Some of the Cons incurred by accepting Irving as a fellow adventurer (and by no means all of them):
- It's a frikkin' shoggoth
- It will eat you. It's only a matter of time...
- There's something very wrong with this creature
- Irving has wild mood swings depending on how long he goes without eating human brains -- the more brains he eats, the more human he thinks he is -- its a strange allergic reaction that he'll eventually grow out of before he gets too much older...
- Every time Irving gets reduced to zero hit points, his brain has a 30% chance to reset as it regenerates and he loses all trace of his previous pseudo-human persona instantly
- Never, ever let the shoggoth bind someone's wounds...
- That's probably not water in your canteens/water-skins any more...
- This thing can eat several horses in one go and might ask for seconds
- Irving has a base 25% chance to go berserk if his most favoritist friend of all time gets hurt...
- Detect Lie won't work on this creature -- its brain(s) are too alien for it to register properly -- which is an automatic red flag right there...

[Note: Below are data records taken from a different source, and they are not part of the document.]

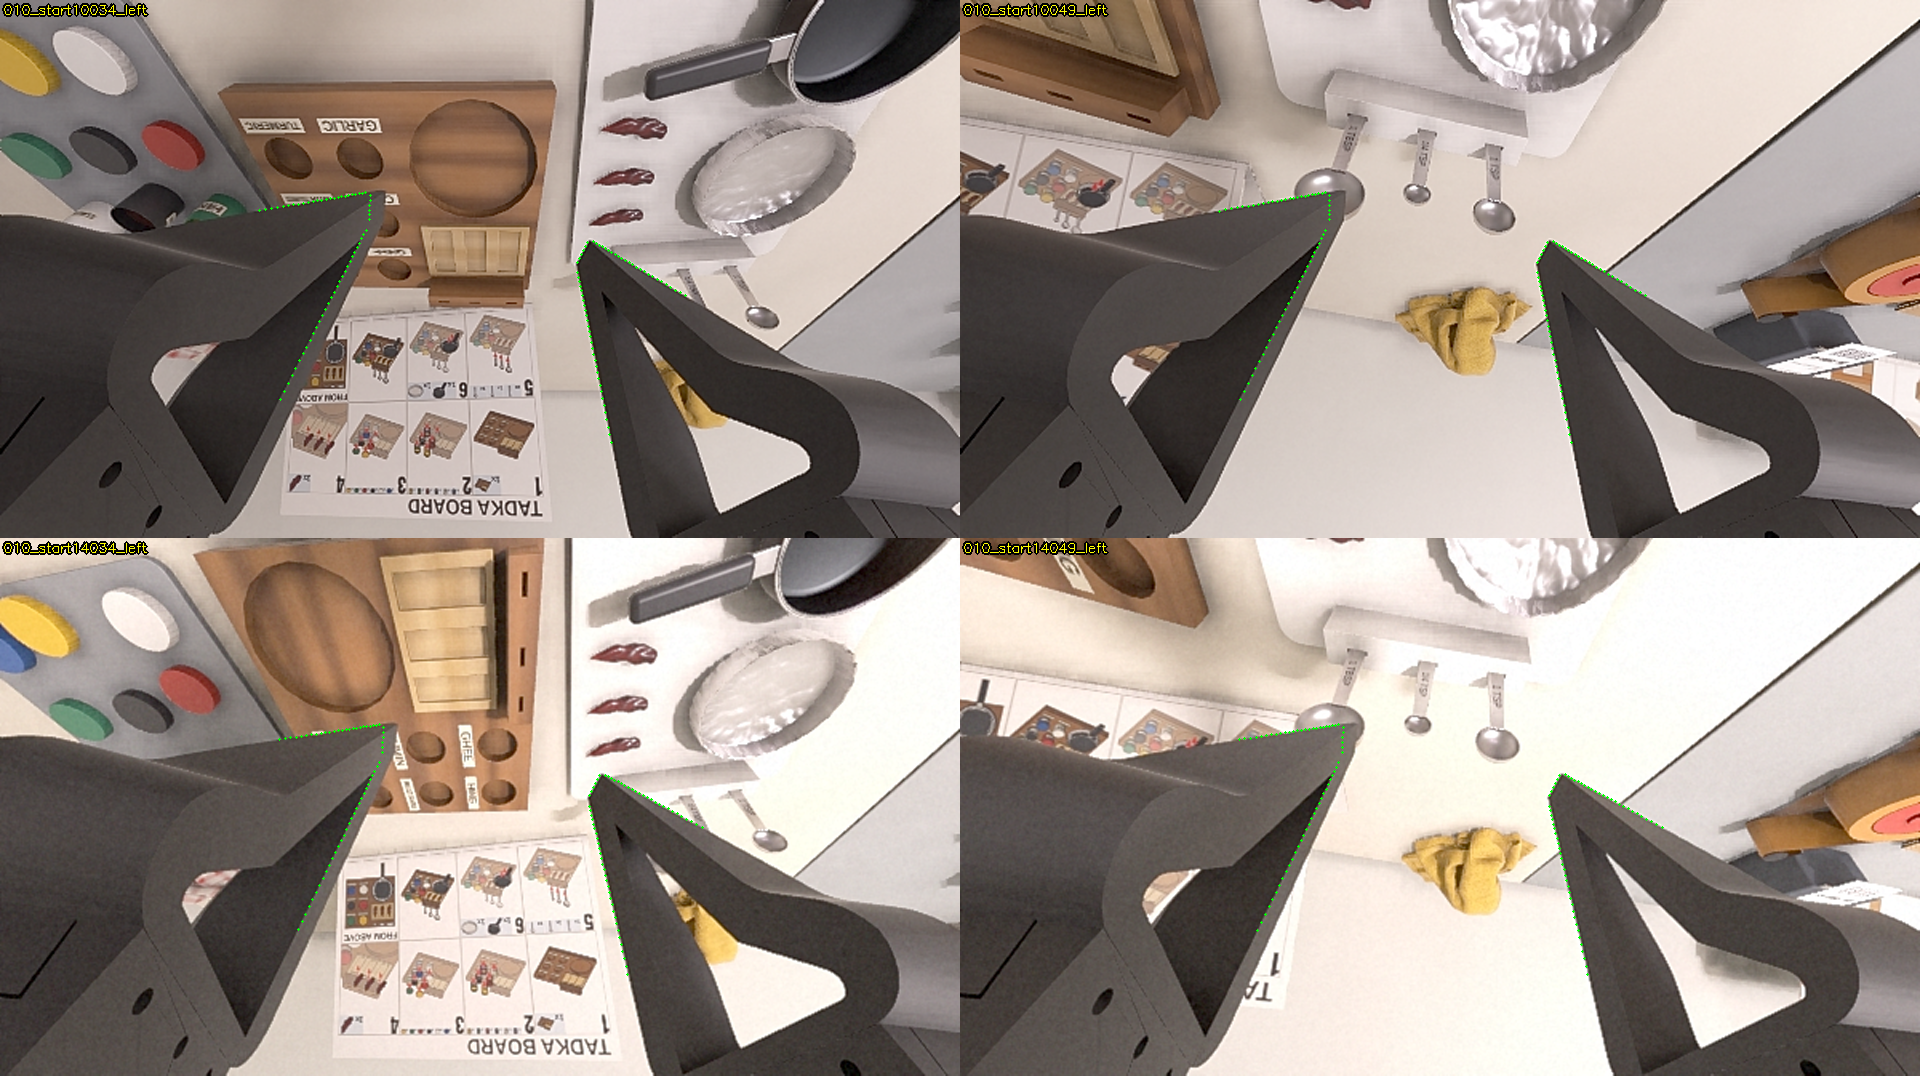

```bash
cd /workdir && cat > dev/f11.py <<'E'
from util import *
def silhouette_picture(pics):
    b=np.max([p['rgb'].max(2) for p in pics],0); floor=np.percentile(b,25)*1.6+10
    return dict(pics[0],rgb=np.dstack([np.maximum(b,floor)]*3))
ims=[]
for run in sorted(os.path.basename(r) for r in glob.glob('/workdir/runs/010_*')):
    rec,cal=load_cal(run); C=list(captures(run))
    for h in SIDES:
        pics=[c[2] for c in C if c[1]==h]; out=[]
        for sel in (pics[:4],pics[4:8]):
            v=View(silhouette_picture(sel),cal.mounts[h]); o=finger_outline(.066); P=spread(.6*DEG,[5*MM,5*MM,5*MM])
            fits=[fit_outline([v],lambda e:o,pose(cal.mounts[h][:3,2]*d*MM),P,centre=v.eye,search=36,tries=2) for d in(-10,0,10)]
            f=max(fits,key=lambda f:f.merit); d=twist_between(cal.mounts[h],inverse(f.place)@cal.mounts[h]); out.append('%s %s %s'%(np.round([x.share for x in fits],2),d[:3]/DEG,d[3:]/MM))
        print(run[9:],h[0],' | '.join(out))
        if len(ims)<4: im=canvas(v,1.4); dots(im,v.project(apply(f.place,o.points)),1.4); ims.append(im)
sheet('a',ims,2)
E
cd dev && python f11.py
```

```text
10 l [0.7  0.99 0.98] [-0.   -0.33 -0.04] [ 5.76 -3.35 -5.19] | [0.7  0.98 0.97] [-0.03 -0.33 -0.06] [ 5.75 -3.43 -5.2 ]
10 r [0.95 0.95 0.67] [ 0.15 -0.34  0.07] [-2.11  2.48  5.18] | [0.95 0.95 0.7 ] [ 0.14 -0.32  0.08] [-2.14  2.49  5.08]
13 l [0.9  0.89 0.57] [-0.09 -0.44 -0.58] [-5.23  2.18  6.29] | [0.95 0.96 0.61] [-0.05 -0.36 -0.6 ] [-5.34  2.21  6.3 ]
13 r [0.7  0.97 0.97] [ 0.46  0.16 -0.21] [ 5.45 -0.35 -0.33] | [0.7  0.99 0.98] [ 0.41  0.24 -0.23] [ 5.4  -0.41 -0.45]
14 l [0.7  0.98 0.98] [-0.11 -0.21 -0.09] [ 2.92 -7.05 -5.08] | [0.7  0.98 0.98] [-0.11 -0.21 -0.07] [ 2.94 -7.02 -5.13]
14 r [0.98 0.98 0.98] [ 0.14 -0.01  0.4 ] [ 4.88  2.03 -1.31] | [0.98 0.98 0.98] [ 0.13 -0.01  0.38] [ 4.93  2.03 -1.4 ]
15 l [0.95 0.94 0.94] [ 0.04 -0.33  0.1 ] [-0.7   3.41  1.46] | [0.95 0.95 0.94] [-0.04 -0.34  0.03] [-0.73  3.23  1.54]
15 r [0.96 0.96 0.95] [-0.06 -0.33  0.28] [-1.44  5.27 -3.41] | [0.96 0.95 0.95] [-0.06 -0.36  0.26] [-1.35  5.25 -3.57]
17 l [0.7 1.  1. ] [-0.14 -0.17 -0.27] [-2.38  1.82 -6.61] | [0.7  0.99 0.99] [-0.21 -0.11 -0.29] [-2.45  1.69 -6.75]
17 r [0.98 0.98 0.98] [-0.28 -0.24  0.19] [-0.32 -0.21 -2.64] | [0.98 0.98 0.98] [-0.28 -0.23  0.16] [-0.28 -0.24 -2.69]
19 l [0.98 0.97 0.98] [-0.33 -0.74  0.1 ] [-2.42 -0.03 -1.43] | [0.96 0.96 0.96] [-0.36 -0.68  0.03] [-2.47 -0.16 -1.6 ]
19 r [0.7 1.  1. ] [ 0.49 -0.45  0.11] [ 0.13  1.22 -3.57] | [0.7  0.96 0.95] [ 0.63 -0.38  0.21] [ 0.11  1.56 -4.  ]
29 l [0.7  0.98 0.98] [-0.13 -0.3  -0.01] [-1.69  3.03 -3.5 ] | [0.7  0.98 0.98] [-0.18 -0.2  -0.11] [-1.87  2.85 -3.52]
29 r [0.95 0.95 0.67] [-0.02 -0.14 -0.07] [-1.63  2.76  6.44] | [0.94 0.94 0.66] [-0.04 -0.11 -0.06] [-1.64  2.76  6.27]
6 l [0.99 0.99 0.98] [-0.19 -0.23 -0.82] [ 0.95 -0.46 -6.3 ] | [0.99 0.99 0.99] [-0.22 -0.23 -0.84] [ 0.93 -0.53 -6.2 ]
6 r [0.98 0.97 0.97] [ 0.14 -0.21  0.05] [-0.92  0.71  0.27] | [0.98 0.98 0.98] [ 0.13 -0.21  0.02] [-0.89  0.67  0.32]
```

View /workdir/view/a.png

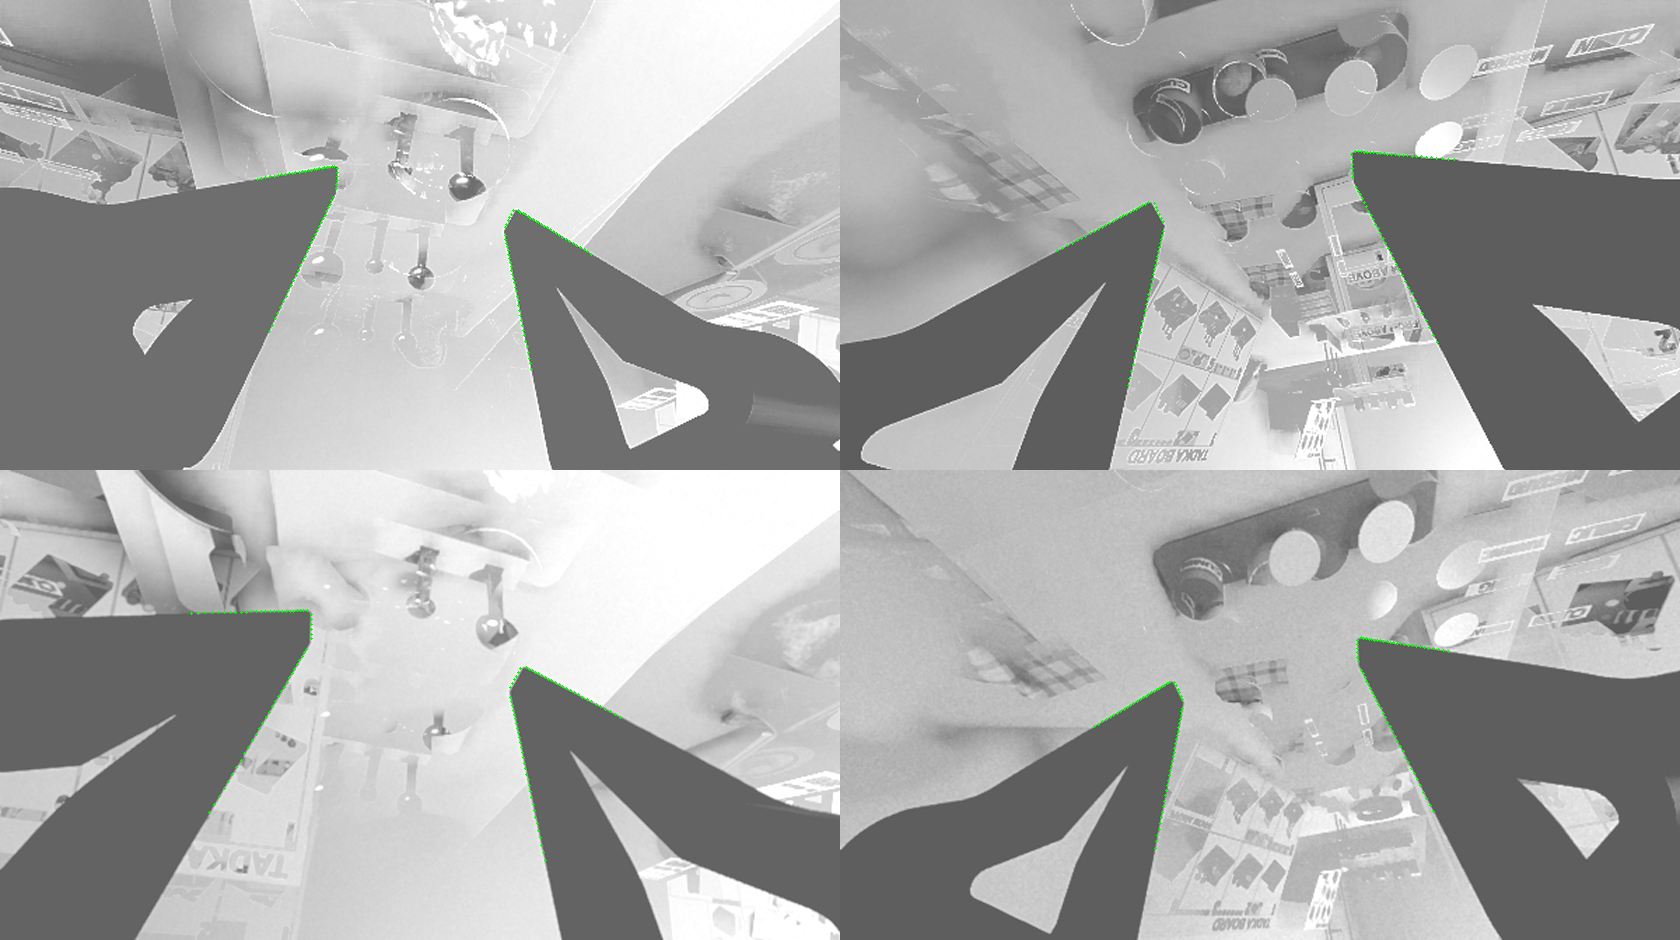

- Irving may just be too incredibly clever for your puny intellects and this has all been a malevolent ruse that has allowed him to herd your party into a diabolical trap...
- These things are older than your entire species...
- He's practically indestructible, regenerating even if reduced to a thin coat of slime by some particularly wicked trap or major demon...
TEKELI LI!
I actually have the perfect place to use Irving. This is way cool and likely to completely freak my players out. Thanks.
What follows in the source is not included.